Register r2 is caller-save. Hence, if the caller makes TOC references, it must save r2 before the call and restore it after. The reserved area of the current frame is typically used to save r2.

For example, here is a call to a function pointer found at offset 0 from register r3:

     std   2, 24(1)                 ; save r2
     ld    12, 0(3)                 ; address of function in r12
     mtctr 12
     bctrl                          ; call the function
     ld    2, 24(1)                 ; restore r2

If the caller does not make TOC references, the std 2 and ld 2 can be omitted. Likewise for a tail call:

     ld    12, 0(3)                 ; address of function in r12
     mtctr 12
     bctr                           ; tail call the function

For calls to known functions bl function_name, a special protocol is implemented by the linker. The object file contains the bl instruction followed by a nop instruction:

     bl function_name
     nop

If the linker determines that function_name and the caller function share the same TOC, it rewrites the code as

     bl function_name+8             ; skip the prologue that initializes r2
     nop

So, the callee does not recompute r2 from r12, it just uses the same r2 value as the caller.

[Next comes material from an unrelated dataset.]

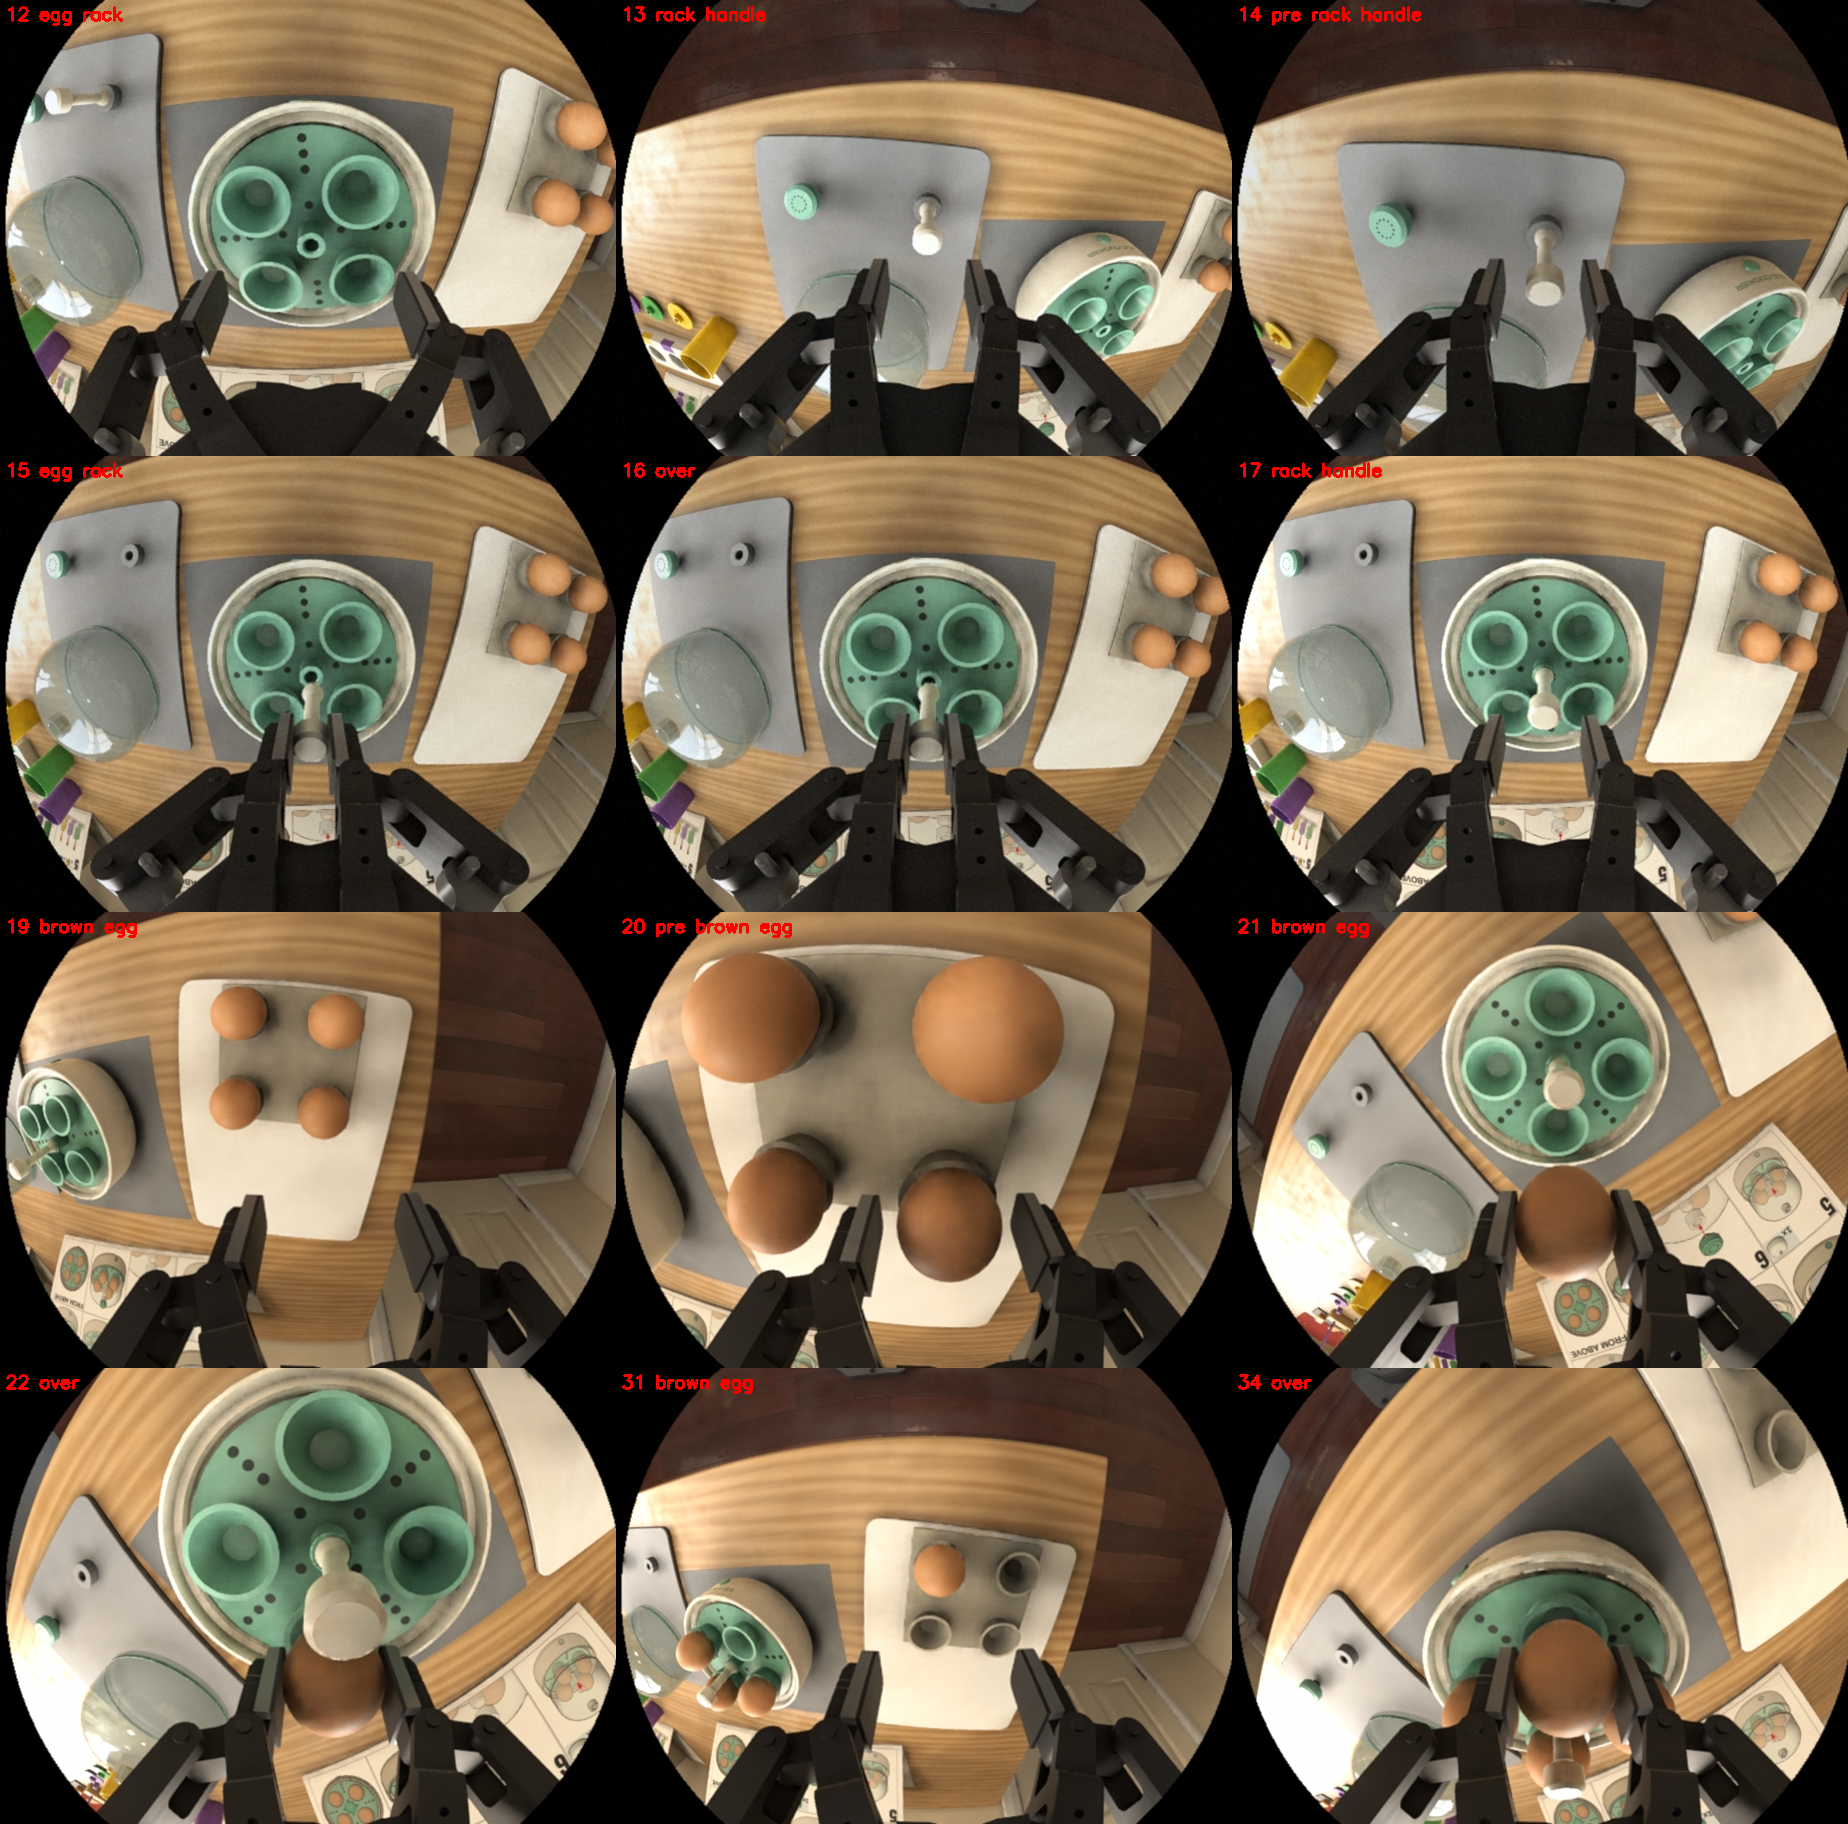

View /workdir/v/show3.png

For this reason, r12 need not be initialized by the caller.

If function_name uses a different TOC than the caller function, the linker generates a branch-and-link to a veener function. The veener function saves r2, recomputes r12, and branches to function_name. The nop after the branch-and-link becomes a reload of the caller's TOC pointer in r2.

     bl veener_function
     ld 2, 24(1)             ; restore r2


veener_function:
     std 2, 24(1)            ; save caller's r2
     <load r12 with absolute address of function_name>
     mtctr r12
     bctr

However, this doesn't quite work for tail calls. Consider:

current function f1 calls f2 that has the same TOC;
f2 tailcalls f3 that has a different TOC.

Because f1 and f2 have the same TOC, the linker inserted no code in f1 to save and restore r2 around the call to f2.

Because f2 tailcalls f3, r2 will not be restored to f2's TOC when f3 returns.

So, we're back into f1, with the wrong TOC in r2.

To avoid this problem, ocamlopt always reloads r2 after a direct call. One possibility would be to save r2 and reload r2 around the direct call, using the canonical slot in the current frame:

     std 2, 24(1)
     bl function_name
     nop
     ld 2, 24(1)

However, this adds 2 instructions to every direct call. We can avoid generating the store if the current function saves its r2 value somewhere on the stack at the beginning. Then, after each direct or indirect call, we can reload r2 from there.

What is "there"? Which location is used for saving r2 at the beginning of the function? A natural choice would be the word at SP + 24, i.e. the TOC-saving word for the current function. However, SP can vary inside the function, e.g. to install and remove exception handlers, so additional r2 saves would need to be generated.

The code currently generated by ocamlopt saves its r2 at SP + (N + 8) where N is the size of the stack frame, that is, at the word reserved by the callee for the caller to save the CR register, which ocamlopt-generated code does not use otherwise. This avoids allocating one more word in the current frame just to save r2.